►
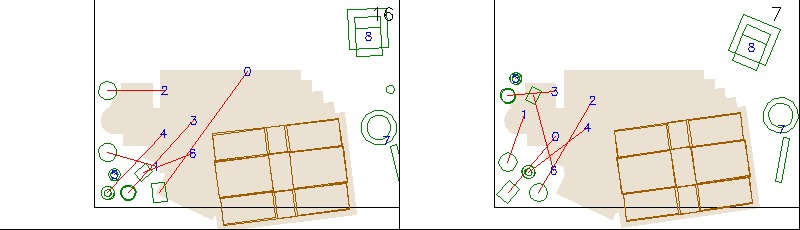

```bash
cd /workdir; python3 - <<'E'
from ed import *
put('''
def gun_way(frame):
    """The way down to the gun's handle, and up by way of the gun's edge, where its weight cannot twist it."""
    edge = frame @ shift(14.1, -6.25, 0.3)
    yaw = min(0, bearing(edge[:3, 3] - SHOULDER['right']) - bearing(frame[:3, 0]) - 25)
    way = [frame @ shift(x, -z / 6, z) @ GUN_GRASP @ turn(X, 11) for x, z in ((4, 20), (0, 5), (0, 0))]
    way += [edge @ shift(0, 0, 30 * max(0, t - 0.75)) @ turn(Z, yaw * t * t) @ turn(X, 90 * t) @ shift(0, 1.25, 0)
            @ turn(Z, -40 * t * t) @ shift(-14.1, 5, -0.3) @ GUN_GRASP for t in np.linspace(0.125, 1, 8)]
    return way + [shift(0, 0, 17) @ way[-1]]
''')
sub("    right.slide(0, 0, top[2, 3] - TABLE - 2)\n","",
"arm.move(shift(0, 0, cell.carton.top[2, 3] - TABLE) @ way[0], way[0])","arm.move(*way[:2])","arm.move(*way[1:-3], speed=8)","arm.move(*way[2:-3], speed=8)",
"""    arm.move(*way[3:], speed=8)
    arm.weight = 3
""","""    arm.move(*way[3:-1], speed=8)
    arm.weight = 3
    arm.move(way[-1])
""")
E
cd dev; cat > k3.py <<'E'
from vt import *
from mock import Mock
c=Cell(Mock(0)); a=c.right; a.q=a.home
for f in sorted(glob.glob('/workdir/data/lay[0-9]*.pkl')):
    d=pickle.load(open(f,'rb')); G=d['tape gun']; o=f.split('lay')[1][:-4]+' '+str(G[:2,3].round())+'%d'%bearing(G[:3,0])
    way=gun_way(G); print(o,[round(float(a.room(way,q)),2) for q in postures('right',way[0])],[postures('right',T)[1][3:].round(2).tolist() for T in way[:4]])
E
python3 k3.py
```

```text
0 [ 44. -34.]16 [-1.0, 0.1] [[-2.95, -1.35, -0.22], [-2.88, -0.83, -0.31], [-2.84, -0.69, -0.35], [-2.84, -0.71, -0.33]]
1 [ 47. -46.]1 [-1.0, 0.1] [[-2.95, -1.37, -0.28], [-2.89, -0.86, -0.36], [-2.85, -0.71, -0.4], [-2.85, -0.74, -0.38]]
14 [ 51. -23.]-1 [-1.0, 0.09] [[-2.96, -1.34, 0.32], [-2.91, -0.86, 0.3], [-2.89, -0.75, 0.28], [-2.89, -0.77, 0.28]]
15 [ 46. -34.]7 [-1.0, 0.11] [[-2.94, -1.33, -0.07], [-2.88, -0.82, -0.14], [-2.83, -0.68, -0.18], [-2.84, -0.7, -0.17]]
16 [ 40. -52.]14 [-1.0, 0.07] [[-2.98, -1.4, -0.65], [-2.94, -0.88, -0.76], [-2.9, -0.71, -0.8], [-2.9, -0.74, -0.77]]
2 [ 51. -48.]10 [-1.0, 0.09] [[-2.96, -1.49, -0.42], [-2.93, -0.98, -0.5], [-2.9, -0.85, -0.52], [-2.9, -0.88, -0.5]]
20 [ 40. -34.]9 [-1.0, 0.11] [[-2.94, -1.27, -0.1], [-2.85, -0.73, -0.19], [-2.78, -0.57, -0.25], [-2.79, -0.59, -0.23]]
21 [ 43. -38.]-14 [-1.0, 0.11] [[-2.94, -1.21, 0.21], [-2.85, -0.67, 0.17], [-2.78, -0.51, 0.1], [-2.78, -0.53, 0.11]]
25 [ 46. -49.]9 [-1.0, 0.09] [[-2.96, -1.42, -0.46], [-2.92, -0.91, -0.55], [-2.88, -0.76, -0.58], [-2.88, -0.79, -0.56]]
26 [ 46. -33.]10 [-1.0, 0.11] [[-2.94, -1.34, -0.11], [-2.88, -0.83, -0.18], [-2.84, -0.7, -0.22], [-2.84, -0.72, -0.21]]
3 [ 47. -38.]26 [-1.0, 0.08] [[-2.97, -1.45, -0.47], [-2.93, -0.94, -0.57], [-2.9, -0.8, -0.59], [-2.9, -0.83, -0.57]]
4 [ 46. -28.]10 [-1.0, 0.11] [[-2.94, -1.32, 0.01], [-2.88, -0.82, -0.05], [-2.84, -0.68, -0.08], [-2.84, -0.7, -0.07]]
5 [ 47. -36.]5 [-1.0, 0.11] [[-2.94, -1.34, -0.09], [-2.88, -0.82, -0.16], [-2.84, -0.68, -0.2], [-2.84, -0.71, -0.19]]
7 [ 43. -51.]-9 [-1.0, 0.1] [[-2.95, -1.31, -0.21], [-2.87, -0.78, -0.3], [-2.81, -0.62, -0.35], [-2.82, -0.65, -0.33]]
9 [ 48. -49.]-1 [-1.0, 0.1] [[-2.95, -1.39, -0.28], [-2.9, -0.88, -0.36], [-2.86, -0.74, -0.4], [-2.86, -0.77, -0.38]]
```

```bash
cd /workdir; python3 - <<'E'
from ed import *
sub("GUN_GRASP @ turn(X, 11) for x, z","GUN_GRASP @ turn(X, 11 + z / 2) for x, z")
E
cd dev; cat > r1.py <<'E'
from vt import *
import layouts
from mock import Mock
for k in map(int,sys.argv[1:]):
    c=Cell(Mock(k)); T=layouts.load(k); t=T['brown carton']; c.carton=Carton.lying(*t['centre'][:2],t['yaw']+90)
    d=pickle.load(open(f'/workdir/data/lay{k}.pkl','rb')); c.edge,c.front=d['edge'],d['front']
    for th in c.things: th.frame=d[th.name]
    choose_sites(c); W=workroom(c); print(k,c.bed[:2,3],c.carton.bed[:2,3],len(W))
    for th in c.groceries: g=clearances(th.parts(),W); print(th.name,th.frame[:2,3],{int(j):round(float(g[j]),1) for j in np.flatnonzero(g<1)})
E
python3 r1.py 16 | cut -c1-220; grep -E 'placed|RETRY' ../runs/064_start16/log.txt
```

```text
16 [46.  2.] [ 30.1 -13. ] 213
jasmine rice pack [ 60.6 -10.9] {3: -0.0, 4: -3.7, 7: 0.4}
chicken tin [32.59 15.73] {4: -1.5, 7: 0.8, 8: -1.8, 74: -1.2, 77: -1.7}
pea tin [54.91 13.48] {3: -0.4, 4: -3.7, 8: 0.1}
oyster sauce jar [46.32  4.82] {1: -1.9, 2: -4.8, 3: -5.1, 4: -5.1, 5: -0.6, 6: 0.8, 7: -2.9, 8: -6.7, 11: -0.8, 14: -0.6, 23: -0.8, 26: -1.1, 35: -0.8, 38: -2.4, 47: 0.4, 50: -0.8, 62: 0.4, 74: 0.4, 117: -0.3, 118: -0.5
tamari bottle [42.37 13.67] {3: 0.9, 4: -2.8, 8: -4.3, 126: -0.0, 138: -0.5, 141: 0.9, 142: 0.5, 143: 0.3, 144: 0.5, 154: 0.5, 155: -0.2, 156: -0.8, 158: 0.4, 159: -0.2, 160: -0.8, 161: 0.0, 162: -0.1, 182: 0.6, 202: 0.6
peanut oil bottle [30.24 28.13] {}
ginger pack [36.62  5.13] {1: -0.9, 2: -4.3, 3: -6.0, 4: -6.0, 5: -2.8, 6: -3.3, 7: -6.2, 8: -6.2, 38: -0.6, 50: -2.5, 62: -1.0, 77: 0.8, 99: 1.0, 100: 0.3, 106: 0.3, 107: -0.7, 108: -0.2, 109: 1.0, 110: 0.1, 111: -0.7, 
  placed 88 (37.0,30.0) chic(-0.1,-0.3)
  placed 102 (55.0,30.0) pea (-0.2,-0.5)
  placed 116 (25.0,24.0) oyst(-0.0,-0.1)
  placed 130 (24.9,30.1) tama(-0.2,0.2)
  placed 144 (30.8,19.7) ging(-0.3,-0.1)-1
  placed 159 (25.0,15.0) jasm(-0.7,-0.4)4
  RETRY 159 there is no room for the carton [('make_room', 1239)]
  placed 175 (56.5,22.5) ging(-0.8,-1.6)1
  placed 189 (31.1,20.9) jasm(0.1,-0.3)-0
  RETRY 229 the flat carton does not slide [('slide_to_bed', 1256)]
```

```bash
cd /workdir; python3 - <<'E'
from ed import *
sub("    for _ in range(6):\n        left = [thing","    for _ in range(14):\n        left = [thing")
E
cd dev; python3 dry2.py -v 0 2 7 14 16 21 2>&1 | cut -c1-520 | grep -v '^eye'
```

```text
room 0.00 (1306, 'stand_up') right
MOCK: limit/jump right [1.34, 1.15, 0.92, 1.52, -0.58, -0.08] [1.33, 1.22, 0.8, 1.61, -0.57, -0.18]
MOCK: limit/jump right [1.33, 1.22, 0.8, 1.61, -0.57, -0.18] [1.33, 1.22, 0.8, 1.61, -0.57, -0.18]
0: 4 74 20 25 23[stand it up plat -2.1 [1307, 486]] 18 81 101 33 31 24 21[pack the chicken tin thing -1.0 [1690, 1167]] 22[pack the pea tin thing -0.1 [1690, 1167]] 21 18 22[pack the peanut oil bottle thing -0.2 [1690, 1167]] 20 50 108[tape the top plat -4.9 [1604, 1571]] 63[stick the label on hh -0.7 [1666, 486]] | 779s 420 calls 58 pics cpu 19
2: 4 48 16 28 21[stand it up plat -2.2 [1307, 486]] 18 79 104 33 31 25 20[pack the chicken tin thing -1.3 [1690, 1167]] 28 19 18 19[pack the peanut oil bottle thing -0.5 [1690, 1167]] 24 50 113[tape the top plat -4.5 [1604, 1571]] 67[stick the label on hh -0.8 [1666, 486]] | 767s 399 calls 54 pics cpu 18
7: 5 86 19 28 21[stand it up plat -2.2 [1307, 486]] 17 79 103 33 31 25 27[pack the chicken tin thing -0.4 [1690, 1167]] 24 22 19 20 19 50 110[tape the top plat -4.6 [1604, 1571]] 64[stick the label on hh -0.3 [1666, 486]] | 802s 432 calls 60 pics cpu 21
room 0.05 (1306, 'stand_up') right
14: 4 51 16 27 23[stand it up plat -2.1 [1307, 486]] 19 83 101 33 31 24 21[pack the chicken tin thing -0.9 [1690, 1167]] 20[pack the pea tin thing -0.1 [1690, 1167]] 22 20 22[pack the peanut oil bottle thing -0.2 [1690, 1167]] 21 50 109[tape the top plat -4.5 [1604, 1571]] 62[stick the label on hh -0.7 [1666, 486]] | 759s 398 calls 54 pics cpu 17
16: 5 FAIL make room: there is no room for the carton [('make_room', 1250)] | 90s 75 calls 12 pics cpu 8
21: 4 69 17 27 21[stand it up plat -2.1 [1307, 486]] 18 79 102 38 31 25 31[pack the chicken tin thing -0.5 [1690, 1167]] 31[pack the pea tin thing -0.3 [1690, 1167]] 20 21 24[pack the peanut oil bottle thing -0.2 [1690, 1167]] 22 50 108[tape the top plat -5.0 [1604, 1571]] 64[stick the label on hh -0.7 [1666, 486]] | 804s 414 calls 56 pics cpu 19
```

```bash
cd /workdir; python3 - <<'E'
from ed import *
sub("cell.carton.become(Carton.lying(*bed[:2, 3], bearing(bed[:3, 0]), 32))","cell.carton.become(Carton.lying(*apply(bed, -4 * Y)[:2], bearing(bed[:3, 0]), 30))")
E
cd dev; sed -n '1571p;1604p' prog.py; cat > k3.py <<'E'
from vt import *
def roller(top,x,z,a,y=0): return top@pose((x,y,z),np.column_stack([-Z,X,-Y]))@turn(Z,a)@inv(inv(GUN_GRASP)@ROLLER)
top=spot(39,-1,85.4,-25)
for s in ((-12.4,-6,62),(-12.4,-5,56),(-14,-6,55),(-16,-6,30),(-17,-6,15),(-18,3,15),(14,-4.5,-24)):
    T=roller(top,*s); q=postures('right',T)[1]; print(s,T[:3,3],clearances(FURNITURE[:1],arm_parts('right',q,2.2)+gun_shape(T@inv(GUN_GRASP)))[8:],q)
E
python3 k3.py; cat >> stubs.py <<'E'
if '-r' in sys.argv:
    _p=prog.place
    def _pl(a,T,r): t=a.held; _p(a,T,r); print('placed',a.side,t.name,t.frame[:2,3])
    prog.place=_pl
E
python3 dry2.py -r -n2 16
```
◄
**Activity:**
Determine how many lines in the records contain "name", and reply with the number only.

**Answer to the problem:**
3